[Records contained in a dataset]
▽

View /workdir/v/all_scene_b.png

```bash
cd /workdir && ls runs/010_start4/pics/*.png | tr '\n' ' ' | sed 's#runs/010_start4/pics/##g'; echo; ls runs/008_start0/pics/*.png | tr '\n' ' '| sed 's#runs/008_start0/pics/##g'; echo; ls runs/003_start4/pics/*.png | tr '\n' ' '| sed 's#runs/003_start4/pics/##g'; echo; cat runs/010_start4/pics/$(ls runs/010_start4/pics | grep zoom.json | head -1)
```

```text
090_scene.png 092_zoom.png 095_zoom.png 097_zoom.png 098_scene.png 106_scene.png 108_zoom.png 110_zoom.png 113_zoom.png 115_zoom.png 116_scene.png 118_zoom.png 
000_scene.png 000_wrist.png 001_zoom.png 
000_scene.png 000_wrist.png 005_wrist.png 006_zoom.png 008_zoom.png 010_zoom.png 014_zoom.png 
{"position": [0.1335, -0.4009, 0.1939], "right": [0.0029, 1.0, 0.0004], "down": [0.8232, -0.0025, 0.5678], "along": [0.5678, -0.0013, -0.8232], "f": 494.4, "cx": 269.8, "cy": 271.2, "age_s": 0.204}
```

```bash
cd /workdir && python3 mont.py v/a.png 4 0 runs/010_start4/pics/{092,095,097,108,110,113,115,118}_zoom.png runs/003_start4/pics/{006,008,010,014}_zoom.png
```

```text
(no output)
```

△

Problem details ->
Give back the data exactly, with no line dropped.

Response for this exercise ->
View /workdir/v/all_scene_b.png

```bash
cd /workdir && ls runs/010_start4/pics/*.png | tr '\n' ' ' | sed 's#runs/010_start4/pics/##g'; echo; ls runs/008_start0/pics/*.png | tr '\n' ' '| sed 's#runs/008_start0/pics/##g'; echo; ls runs/003_start4/pics/*.png | tr '\n' ' '| sed 's#runs/003_start4/pics/##g'; echo; cat runs/010_start4/pics/$(ls runs/010_start4/pics | grep zoom.json | head -1)
```

```text
090_scene.png 092_zoom.png 095_zoom.png 097_zoom.png 098_scene.png 106_scene.png 108_zoom.png 110_zoom.png 113_zoom.png 115_zoom.png 116_scene.png 118_zoom.png 
000_scene.png 000_wrist.png 001_zoom.png 
000_scene.png 000_wrist.png 005_wrist.png 006_zoom.png 008_zoom.png 010_zoom.png 014_zoom.png 
{"position": [0.1335, -0.4009, 0.1939], "right": [0.0029, 1.0, 0.0004], "down": [0.8232, -0.0025, 0.5678], "along": [0.5678, -0.0013, -0.8232], "f": 494.4, "cx": 269.8, "cy": 271.2, "age_s": 0.204}
```

```bash
cd /workdir && python3 mont.py v/a.png 4 0 runs/010_start4/pics/{092,095,097,108,110,113,115,118}_zoom.png runs/003_start4/pics/{006,008,010,014}_zoom.png
```

```text
(no output)
```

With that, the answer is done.